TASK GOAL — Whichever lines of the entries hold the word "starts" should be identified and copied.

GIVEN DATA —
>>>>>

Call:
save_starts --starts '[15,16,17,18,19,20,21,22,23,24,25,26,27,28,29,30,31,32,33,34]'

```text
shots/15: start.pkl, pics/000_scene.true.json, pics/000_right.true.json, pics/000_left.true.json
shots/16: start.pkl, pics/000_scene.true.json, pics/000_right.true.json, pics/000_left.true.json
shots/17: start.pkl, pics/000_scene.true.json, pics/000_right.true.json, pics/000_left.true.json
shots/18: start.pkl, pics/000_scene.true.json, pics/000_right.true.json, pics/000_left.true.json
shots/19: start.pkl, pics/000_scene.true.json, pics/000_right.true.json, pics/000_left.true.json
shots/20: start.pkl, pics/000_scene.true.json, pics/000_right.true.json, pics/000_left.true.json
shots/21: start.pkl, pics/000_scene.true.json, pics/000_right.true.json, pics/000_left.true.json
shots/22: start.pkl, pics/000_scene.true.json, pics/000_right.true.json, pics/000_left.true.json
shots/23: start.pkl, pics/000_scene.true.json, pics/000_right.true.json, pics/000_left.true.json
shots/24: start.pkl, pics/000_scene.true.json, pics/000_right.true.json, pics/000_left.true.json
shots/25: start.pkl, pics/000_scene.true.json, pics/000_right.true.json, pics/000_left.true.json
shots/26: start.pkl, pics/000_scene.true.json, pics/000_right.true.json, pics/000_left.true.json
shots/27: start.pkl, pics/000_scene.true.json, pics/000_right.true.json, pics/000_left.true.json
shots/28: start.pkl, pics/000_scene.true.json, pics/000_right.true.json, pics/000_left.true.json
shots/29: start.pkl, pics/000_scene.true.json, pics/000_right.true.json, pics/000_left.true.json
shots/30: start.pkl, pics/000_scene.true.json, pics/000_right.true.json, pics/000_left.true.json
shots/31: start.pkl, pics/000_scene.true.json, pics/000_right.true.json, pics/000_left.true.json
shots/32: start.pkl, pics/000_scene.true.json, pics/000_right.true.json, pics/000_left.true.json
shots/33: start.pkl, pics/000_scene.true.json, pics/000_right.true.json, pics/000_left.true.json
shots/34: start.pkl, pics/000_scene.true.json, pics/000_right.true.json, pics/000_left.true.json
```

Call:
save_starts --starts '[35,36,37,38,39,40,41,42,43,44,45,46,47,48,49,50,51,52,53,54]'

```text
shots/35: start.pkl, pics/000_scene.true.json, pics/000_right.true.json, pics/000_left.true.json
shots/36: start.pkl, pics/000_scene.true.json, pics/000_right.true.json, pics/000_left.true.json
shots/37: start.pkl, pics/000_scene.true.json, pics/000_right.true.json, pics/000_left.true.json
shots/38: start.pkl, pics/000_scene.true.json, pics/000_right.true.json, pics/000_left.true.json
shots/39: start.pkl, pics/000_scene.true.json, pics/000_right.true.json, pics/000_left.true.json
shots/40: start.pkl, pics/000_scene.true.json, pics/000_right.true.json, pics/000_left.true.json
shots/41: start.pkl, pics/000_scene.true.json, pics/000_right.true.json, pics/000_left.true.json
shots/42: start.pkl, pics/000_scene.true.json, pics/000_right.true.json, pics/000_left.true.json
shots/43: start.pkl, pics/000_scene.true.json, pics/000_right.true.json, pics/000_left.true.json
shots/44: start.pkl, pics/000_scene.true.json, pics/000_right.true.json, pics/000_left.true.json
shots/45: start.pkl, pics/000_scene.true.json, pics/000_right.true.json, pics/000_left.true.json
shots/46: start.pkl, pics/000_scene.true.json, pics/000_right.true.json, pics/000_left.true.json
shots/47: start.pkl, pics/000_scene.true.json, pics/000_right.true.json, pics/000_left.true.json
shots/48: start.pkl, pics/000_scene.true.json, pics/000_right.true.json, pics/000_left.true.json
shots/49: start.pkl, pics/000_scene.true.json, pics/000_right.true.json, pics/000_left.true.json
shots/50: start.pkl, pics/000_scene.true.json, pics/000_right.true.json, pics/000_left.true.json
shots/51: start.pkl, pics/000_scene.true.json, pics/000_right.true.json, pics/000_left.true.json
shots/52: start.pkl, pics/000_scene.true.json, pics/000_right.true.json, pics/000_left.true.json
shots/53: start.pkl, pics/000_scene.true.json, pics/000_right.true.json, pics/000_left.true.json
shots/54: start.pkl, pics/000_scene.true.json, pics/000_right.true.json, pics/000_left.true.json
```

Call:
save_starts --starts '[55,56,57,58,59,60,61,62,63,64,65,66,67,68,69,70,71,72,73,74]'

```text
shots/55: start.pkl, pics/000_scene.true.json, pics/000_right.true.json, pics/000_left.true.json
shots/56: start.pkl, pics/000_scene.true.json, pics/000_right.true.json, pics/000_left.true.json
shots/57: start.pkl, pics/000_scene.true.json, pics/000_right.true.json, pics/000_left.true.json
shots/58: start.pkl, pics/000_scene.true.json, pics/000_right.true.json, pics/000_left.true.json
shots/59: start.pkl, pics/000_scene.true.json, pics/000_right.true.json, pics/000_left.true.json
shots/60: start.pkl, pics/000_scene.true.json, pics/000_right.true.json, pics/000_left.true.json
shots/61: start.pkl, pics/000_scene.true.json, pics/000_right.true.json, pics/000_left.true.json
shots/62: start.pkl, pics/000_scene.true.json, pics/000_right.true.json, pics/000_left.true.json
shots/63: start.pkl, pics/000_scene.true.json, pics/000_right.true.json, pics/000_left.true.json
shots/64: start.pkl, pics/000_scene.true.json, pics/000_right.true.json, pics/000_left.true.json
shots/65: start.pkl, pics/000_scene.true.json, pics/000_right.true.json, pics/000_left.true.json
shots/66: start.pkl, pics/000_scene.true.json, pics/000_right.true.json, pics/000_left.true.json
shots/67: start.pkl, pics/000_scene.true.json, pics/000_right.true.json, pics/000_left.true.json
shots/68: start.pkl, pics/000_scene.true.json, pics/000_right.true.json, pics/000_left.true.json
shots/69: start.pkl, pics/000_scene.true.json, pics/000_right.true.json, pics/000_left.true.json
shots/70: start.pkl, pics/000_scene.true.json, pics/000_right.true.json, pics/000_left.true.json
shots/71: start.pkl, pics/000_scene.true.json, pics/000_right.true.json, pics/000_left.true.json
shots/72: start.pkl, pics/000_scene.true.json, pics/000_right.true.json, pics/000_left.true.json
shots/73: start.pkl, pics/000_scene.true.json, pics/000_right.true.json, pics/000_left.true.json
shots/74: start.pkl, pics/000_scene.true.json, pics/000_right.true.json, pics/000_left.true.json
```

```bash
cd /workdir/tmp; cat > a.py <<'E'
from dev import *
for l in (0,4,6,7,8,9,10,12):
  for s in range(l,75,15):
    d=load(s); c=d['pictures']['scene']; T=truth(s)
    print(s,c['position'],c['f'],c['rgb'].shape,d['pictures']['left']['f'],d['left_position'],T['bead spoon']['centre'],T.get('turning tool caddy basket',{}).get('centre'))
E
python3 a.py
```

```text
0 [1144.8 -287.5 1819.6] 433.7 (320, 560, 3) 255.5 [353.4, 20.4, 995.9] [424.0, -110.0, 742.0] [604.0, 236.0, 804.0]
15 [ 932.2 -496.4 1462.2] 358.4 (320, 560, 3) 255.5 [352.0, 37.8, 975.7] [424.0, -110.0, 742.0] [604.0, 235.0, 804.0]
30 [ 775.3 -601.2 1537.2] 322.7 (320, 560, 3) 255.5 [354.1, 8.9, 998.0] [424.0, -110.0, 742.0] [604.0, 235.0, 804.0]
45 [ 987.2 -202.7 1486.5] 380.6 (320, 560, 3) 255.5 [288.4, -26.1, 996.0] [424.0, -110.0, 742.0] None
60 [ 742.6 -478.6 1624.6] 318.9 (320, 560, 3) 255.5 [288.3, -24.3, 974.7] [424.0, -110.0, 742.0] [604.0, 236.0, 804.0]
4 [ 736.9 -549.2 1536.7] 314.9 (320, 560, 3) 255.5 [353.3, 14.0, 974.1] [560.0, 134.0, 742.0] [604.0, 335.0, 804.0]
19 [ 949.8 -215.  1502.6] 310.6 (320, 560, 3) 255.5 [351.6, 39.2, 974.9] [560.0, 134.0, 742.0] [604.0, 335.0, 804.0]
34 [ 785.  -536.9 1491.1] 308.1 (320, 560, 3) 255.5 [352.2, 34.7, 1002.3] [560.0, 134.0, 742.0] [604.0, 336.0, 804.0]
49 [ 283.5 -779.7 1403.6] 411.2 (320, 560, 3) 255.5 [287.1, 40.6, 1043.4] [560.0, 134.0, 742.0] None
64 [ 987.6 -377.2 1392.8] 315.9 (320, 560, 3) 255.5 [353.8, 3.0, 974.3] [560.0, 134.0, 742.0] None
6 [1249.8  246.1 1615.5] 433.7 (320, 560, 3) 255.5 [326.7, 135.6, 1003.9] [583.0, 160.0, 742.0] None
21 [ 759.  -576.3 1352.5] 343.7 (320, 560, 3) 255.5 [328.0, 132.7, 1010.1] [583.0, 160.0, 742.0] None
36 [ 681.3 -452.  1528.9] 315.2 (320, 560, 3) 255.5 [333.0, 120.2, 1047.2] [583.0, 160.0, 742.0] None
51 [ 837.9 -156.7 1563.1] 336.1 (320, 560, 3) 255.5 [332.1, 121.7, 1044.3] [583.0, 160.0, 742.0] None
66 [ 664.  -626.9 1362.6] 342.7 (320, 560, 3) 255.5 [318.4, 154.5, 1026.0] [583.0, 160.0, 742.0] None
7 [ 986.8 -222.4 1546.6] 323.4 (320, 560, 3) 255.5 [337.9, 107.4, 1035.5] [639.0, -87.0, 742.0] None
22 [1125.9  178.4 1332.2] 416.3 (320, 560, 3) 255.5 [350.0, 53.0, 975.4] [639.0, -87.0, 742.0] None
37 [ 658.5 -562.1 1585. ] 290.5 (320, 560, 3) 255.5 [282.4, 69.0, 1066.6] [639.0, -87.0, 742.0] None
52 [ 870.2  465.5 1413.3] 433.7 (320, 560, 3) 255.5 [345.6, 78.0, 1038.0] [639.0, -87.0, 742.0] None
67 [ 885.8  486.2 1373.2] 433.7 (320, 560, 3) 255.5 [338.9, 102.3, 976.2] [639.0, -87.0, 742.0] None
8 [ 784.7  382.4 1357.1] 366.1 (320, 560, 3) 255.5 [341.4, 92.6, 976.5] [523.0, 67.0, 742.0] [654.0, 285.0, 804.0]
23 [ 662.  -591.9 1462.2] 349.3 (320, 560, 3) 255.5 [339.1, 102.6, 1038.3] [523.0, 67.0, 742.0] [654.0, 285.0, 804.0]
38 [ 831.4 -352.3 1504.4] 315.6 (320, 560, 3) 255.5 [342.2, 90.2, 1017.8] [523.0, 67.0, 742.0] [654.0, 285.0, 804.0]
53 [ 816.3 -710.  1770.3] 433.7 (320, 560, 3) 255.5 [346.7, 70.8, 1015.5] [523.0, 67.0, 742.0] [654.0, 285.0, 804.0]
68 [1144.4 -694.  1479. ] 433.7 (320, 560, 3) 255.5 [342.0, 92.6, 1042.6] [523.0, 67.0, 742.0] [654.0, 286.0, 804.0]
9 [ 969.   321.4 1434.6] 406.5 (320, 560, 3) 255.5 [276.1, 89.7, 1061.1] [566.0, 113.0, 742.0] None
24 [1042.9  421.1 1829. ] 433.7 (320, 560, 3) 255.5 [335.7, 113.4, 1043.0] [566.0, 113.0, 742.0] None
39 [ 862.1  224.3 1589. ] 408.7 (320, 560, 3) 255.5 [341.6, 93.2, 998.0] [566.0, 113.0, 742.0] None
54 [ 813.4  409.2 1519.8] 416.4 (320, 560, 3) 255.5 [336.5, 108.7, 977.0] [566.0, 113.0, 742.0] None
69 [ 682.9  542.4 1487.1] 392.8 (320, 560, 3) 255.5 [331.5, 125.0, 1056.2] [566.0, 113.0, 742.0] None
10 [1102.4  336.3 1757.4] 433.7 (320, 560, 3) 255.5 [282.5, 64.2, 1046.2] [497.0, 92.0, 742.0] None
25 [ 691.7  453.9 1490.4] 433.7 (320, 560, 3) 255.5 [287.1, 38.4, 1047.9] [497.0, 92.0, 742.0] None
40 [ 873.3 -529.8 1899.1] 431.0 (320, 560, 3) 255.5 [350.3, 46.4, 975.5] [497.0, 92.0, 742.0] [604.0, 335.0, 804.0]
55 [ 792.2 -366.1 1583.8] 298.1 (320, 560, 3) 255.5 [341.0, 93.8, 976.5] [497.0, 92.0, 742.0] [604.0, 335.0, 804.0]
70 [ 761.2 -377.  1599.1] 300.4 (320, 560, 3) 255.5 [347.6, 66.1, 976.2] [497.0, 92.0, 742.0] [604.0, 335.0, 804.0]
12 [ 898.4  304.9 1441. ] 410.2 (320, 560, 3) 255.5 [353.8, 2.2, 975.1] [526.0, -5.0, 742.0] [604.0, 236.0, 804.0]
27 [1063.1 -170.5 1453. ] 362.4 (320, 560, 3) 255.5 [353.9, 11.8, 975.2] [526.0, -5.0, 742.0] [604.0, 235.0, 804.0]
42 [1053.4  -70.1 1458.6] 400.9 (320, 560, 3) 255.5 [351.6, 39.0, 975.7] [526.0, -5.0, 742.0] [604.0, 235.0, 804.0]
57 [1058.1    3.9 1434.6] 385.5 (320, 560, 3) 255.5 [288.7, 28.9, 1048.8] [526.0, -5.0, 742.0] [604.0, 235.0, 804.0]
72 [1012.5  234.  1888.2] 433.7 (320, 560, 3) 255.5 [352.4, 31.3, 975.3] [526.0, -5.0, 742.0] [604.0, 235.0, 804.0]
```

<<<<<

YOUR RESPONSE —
save_starts --starts '[15,16,17,18,19,20,21,22,23,24,25,26,27,28,29,30,31,32,33,34]'
save_starts --starts '[35,36,37,38,39,40,41,42,43,44,45,46,47,48,49,50,51,52,53,54]'
save_starts --starts '[55,56,57,58,59,60,61,62,63,64,65,66,67,68,69,70,71,72,73,74]'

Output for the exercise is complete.